No. Not a sewer sewer. A sew-er sewer, as in one who sews.
It all started six months ago, when I couldn’t find the curtains I wanted. I already had a valance on the window behind my kitchen sink. I wanted to add another short curtain, to cover the bottom half of the window. Like these curtains. Except without any obnoxious patterns or flowers.
The only curtains I could find that matched the valance were much too long. I bought them anyway, and then started looking for a 56″ black tension rod to hang them with. It had to be a black curtan rod, because the valance was hanging on a black curtain rod, and as I had picked out tab-top curtains, the curtain rod was very visible. And it had to be a tension rod, because I did not want to install any more hardware.
Guess what no one makes. Black tension rods. I had my choice of white or brass. I picked up a white one for a couple of bucks at Target, just so I could hang the curtains up to have some privacy. At their too-long length, the tension rod was hidden behind the valance, so I figured it would do.

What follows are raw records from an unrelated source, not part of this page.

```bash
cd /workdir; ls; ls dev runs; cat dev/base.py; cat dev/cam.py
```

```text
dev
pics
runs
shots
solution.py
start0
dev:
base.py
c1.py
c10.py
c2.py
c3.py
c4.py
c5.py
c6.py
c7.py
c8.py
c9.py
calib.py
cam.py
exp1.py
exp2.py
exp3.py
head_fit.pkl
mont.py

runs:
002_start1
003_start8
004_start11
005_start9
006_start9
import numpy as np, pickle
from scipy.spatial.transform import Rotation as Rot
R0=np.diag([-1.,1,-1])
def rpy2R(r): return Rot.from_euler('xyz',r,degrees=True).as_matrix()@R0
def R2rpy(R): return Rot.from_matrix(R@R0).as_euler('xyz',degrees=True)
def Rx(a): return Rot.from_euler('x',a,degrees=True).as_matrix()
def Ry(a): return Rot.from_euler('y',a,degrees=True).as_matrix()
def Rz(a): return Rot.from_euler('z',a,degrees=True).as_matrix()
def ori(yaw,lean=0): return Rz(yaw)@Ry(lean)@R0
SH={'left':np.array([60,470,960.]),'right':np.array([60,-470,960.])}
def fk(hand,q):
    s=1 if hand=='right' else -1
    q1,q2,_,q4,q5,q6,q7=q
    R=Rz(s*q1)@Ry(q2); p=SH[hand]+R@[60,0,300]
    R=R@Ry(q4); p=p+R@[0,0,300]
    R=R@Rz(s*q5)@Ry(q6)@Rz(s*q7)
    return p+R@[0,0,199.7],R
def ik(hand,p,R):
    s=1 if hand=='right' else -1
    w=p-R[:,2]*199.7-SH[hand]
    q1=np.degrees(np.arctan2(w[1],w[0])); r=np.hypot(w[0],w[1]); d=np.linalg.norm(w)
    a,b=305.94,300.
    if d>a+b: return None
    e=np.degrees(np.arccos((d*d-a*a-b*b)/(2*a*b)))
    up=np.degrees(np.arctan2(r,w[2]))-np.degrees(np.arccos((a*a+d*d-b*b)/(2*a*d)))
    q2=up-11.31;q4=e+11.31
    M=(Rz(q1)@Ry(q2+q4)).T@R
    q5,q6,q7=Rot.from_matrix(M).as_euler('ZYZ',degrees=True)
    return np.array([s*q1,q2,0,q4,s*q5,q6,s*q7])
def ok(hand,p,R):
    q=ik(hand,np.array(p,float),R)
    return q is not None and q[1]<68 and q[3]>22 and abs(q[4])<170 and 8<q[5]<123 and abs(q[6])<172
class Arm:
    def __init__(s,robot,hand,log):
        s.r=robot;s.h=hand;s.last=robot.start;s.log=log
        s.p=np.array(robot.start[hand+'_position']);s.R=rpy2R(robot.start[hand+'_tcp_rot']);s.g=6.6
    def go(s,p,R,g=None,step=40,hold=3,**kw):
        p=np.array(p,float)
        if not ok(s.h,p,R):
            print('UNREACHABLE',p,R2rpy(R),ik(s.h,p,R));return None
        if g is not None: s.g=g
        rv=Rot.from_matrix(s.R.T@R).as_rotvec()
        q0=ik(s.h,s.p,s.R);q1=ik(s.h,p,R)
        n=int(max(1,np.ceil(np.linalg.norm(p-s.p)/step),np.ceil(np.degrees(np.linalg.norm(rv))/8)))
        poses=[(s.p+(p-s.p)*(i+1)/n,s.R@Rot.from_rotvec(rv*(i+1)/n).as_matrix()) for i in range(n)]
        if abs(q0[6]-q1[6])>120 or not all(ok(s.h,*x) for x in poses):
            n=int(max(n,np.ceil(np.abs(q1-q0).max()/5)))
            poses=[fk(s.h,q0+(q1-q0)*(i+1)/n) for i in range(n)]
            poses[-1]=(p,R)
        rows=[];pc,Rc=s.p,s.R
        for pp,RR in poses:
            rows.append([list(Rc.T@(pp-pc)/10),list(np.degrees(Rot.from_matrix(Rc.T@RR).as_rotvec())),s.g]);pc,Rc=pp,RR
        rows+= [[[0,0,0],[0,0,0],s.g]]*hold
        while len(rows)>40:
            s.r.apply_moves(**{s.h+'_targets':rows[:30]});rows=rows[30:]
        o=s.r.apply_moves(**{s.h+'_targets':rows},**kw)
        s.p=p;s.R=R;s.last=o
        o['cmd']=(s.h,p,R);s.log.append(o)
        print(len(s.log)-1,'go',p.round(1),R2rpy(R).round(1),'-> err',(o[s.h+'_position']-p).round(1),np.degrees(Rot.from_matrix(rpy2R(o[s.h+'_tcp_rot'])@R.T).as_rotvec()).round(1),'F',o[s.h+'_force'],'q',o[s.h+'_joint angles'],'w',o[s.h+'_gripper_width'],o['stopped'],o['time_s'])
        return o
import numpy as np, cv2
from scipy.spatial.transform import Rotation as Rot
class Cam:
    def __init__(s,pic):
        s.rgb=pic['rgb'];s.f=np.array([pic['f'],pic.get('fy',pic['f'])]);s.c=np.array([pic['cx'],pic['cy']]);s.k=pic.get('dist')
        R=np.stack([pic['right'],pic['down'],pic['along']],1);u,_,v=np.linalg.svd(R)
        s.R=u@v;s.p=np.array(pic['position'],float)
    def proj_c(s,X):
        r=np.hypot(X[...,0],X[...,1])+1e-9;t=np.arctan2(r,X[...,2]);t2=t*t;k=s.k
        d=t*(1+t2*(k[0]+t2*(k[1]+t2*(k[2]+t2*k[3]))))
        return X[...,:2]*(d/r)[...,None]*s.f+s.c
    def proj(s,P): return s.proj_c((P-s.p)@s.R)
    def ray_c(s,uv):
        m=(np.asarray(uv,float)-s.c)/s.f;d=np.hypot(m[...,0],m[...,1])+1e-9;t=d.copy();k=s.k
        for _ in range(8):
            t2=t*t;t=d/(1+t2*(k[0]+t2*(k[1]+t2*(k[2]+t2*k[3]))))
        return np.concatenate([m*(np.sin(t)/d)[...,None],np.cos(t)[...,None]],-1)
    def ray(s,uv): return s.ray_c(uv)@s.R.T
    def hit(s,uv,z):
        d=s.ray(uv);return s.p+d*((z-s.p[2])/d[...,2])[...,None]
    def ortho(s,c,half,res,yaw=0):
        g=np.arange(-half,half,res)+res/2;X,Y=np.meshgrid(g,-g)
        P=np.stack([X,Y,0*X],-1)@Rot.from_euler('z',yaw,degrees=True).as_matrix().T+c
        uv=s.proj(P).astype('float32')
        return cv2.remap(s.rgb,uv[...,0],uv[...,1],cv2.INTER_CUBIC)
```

I also picked up a sewing machine. That’s right, I purchased a $100 sewing machine to alter my $30 Target curtains.
And then I hung up the too-long curtains, and promptly forgot about my quest for a black tension rod, and my desire to shorten the curtains.
Until two weeks ago, when I found myself at Bed Bath and Beyond, and found a black tension rod. In the bath hardware department. Because shower curtain rods come in more colors than regular curtain tension rods. It was perfect, as the valance curtain rod is of a shower-curtain-rod diameter. I hadn’t thought of it before because I didn’t realize that shower curtain rods got that much shorter than a bathtub length. Apparently, though, they are expandable from 41 to 72 inches. Who knew?
And so, today, I took down my curtains and hemmed them. I called on all my sewing experience (a pair of shorts when I was 9, and I’m pretty sure my mom did half the sewing). I chopped a foot off the bottom of the curtains, ironed a new hem, and pinned it in place. I pulled the sewing machine out of the closet and made myself a bobbin. On my first try! I threaded the thread all through the machine – luckily for me, there’s directions for that written on my machine. After 3 tries, I got the bobbin in the machine. (Ok, ok, all you non-sewers, that part really is tricky!). I did a couple of practice runs on the cut-off curtain parts, to remember how to sew a straight line, and to figure out what length stitch matched the original stitch the closest. Not that anyone would know, seeing as I hacked off the original hem, but it just seemed like a good idea at the time. And then I sewed my curtains.
My stitching isn’t perfect. There are parts that don’t lay quite flat. If I ever wash the curtains, I imagine there will be some puckering due to imprecise ironing, pinning, and stitching. But it’s good enough for me. No one who visits my house will ever inspect my curtains that closely. And I know that I will never wash my curtains.